Caveat: Ojingeogirl and Gulbiboy


pictureLast Friday evening, in the “TP2” class.  Everyone was in a joking mood.

Brandon said, “Did you know Cindy has a strange body.”

“What do you mean?” I asked, imagining something bad. But then the girl demonstrated strange, double-jointed limbs.

“She can put her arms behind her back strange too,” the girl next to her said. Cindy tried to demonstrate, but the constraints of her sitting position didn’t permit her a full range of motion. Still, I was impressed.

“Like an octopus,” somebody said.

picture“오징어 [ojingeo = squid],” I said. Somebody laughed. “She could be a new superhero,” I added. I’ve been thinking about superheroes, and this seemed clever. “Ojingeogirl,” I suggested. Dried squid are a universal snack food, with the same level of iconicity as hotdogs in American culture, maybe.

Cindy seemed impressed by this idea, and several other students began to riff on it. Then Luis said, “How about Gulbiboy, too? Who is Gulbiboy?”

I pointed to Brandon. I’d been telling the students short stories about my life in Yeonggwang, earlier, and they were charmed by my accounts of “Gulbi-land” – the preponderance of gulbi shops selling the (in)famous Yeonggwang gulbi (a sort of dried croaker fish).

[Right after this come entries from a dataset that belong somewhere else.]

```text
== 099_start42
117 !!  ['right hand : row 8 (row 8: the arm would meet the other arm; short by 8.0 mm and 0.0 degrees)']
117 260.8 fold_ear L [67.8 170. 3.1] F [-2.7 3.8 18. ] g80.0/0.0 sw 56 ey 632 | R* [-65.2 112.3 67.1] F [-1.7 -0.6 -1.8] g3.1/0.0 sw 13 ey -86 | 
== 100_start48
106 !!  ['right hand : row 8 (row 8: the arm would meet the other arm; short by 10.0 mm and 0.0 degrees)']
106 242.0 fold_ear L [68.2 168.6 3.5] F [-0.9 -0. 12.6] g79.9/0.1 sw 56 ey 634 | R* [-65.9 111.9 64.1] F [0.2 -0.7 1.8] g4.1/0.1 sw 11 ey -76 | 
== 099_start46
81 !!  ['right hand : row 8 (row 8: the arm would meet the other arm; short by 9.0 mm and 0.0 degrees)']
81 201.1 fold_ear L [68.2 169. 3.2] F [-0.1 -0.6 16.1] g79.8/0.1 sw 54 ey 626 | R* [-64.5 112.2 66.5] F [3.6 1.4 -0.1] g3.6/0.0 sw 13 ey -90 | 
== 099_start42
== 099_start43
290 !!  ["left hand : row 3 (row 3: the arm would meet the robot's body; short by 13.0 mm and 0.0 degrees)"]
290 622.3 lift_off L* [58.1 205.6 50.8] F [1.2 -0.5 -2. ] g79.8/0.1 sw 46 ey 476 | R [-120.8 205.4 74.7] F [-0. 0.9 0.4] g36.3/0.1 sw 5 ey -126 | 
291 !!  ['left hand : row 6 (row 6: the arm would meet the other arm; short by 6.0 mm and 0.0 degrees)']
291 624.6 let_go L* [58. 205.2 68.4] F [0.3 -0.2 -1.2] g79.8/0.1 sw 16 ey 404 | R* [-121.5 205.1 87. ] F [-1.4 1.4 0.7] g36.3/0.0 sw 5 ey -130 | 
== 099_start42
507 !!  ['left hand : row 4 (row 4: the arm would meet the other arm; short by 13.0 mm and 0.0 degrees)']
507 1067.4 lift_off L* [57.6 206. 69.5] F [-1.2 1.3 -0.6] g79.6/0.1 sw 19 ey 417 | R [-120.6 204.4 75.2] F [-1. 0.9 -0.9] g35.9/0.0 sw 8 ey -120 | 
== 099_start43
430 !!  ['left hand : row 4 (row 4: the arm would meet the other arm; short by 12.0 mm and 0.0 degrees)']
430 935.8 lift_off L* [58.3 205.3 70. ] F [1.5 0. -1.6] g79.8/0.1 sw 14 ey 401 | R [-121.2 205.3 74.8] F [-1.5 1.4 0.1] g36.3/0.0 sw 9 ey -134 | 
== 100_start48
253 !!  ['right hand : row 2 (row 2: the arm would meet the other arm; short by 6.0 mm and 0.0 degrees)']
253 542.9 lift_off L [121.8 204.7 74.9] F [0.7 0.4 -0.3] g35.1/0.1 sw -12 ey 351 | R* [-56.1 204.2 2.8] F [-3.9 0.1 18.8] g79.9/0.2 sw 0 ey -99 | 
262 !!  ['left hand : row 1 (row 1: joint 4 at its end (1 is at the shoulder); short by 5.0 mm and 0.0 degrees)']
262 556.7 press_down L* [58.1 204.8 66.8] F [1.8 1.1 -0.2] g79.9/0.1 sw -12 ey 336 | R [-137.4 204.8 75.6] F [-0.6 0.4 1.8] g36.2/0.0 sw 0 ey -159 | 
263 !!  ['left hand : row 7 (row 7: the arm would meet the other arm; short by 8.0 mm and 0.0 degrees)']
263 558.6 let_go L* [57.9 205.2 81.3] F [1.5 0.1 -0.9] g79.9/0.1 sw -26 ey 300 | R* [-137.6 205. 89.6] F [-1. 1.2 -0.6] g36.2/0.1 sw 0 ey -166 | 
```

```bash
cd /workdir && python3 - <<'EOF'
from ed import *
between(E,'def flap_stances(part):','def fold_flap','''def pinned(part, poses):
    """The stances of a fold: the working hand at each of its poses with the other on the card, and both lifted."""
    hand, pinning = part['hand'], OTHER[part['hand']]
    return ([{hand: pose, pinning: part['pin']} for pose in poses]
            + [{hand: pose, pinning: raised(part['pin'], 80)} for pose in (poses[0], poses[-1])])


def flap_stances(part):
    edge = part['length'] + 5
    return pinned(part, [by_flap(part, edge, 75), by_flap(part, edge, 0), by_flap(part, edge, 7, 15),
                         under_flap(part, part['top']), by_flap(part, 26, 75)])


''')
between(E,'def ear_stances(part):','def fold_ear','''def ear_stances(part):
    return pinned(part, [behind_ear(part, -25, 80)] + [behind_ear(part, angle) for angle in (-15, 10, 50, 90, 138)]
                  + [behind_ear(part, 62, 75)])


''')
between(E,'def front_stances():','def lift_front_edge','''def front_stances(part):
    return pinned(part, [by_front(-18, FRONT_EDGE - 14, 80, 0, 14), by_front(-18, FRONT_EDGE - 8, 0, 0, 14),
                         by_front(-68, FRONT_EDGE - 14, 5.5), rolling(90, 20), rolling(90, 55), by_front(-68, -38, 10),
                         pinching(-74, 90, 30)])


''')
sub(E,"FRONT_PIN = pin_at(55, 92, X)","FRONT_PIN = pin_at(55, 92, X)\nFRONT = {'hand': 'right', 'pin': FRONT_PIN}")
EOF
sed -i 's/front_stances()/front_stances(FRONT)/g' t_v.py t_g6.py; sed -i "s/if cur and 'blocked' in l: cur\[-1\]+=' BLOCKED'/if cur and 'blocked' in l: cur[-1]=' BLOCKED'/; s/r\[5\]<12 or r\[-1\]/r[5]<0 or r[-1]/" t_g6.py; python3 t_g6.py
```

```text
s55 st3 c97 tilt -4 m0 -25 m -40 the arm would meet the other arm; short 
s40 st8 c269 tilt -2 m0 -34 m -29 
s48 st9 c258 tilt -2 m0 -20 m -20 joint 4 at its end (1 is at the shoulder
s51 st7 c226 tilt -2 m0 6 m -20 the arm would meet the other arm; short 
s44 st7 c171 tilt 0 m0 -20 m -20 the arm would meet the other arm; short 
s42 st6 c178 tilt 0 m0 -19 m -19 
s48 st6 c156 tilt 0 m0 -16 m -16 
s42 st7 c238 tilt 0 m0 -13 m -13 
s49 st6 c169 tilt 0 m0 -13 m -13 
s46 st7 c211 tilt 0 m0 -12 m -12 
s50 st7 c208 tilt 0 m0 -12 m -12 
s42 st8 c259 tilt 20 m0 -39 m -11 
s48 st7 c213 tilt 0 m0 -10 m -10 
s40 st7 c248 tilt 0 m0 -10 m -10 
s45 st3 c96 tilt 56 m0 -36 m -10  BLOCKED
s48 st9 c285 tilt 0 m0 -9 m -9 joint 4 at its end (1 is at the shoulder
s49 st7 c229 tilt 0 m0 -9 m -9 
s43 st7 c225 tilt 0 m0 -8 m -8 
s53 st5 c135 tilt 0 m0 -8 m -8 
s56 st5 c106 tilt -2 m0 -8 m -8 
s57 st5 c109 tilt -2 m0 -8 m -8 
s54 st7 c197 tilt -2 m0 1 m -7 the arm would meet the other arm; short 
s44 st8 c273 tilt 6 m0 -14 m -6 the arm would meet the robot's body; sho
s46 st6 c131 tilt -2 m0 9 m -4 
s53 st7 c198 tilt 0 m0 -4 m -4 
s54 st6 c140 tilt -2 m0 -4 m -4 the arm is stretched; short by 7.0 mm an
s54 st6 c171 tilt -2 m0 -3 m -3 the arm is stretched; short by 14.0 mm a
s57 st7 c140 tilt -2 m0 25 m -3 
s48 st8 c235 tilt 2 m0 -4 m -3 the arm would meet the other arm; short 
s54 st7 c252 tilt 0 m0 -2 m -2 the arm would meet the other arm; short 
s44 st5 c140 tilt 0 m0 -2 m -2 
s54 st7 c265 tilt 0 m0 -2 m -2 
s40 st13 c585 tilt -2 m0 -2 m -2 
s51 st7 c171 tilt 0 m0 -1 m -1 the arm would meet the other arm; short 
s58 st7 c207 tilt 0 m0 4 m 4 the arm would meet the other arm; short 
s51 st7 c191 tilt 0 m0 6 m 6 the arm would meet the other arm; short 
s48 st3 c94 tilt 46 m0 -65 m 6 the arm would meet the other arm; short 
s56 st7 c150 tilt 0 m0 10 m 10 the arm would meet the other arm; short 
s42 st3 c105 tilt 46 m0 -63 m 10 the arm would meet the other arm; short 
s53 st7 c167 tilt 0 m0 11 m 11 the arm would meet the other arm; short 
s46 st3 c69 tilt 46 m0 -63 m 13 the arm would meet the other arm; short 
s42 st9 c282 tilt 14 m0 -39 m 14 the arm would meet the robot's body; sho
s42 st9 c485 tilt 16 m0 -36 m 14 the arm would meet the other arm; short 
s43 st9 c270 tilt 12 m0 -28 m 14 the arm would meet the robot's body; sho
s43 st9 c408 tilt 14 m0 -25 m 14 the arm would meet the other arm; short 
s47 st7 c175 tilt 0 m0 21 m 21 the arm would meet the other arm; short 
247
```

I pretended to have a string of dried gulbi, which I lifted. All Koreans know what dried gulbi look like, because the strings of fish are given as gifts on holidays. I mimed extracting one of the 20 cm long fish from the string, and pretended to throw it like a shuriken (Japanese “ninja” throwing star) at Luis.  “Thwack,” I emphasized. The students were all in convulsions of laughter at this point.

“Oh no, Gulbiboy!” complained Luis.

Later on, Brandon tapped me on the shoulder, in the lobby. “I am Gulbiboy!” he whispered, triumphantly. Brandon is very tall, but his face reminds me a great deal of my nephew’s, perhaps if it were aged a few years further into early adolescence. I feel a certain connection with him for that reason, maybe.

“Go rescue Ojingeogirl, then,” I suggested, pointing toward Cindy, standing out by the elevator. He made a pleased face, before he thought it through, and thought better of this.